It is strange that I should visit this tenth element of Eudaimonia, with something which if humans are inherently selfish that they should find so difficult to carry out. The Greek word for Kindness is χρηστεύεται (chrēsteuetai), which is derived from chréstos; which means as you would expect "to be kind". Take note of the fact that chréstos is a verb; which means that this is a thing to be done. 

It probably surprises nobody that someone who is kind, or has a reputation for kindness, only accrues that reputation because they have been kind. As a verb, being kind is a quality which is performed and which is done. That might sound obvious to the point of banality but the fact that kindness consists of acts performed, is already the beginning of a state in which humans want to fight against their own nature. I almost suspect that kindness is not an action which is the default setting of humans but rather, something to be learned, something to be practiced, something to be perfected, and something which has to be continually performed.
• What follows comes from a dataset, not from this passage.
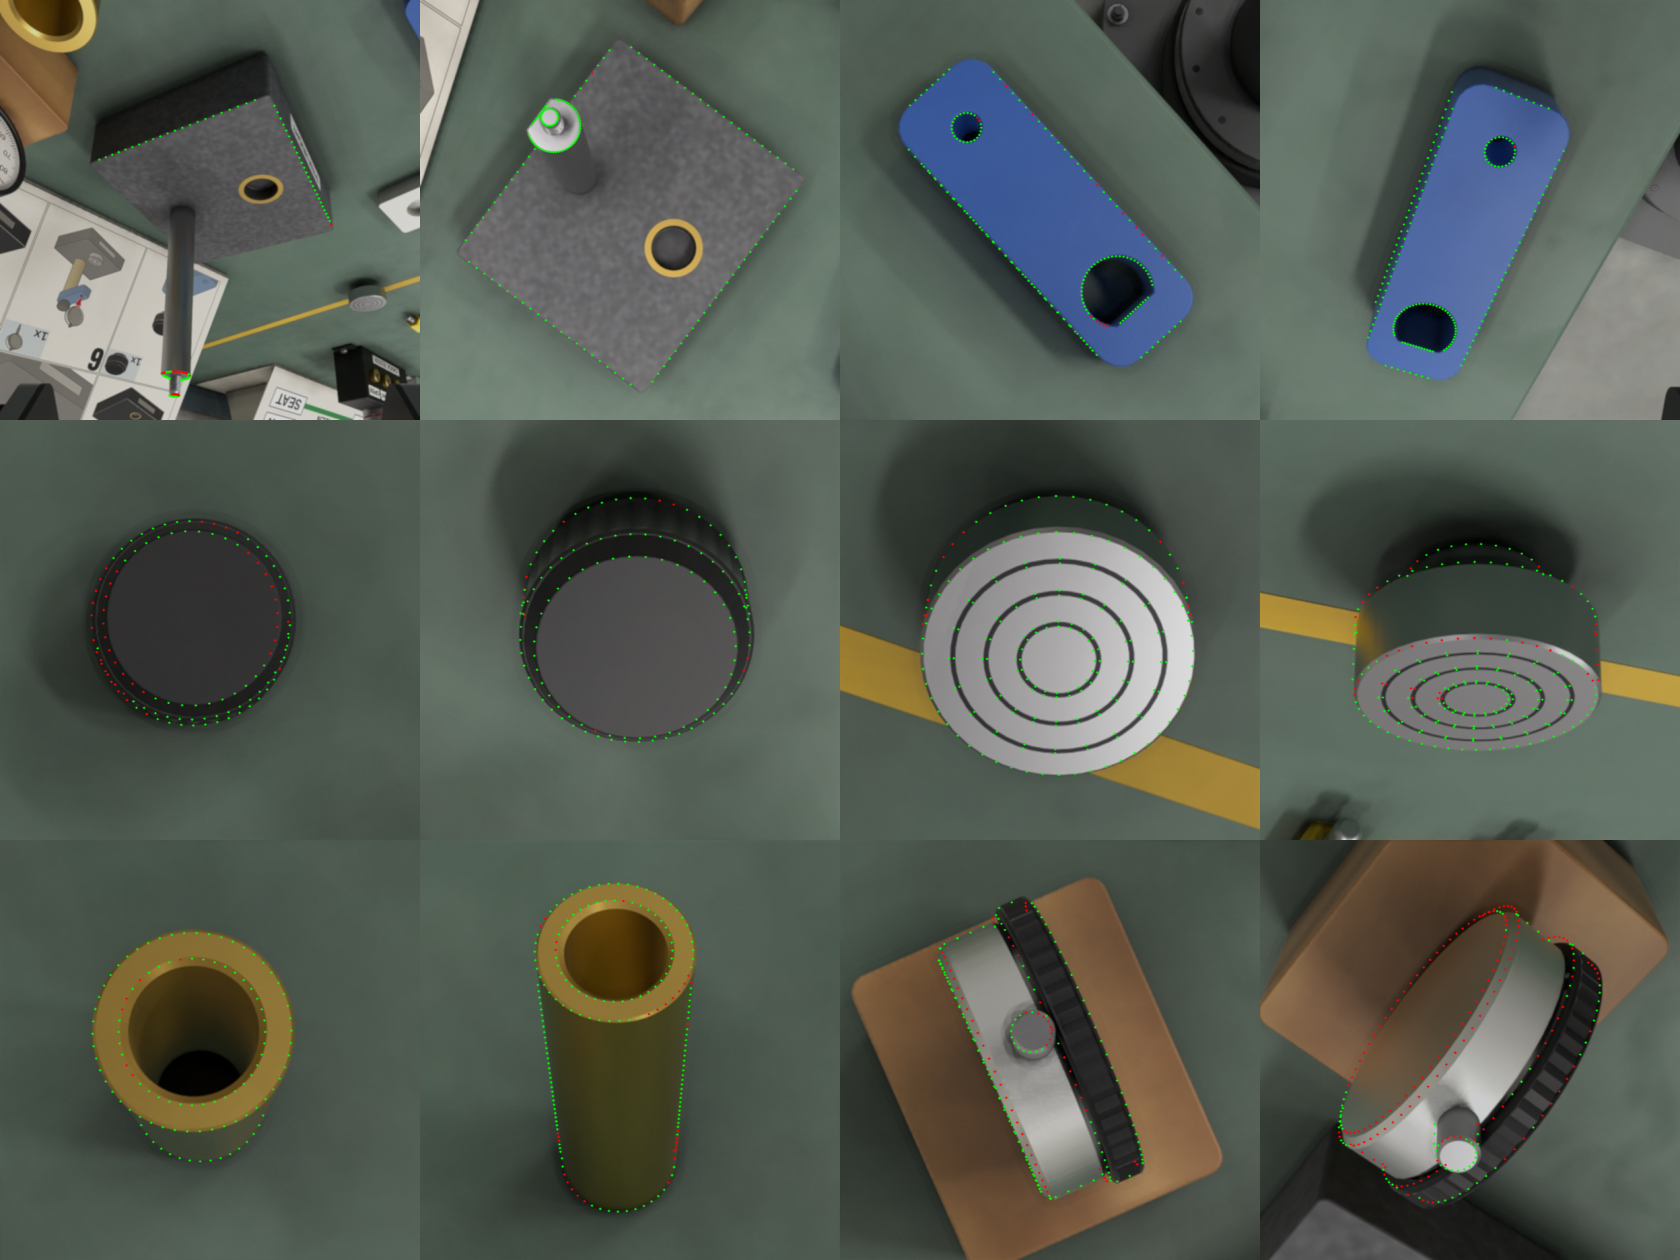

Whether we like it or not, the centre of the observable universe is about 19mm behind people's corneas. I know that this is a fact that I keep on returning to but this is important. In order for anyone to perform kindness, there must be some other person to whom kindness can be performed to and on, and the acknowledgement that that other person exists. You will generally kind that in cases of extreme cruelty in which basic kindness is not extended, that this requires the moral gymnastics of firstly othering the other person and is then most effective when the other person is transformed into an unperson. 

In order to perform any act of kindness, one must admit the fact that one is not actually the centre of the universe. Kindness as a mostly voluntary action, therefore requires us to think of that other person as being worthy enough to have an action performed for. Before we even get to any action of kindness, we first have to either break or suppress our own internal drive for selfishness. As performing kindness requires some other person and we esteem that person worthy enough, then that must by inference shift our attention away from our own desires and wants to be able to do so. It then requires that we expend something valuable to us; be it time, money, attention, care, or a combination of all of the above.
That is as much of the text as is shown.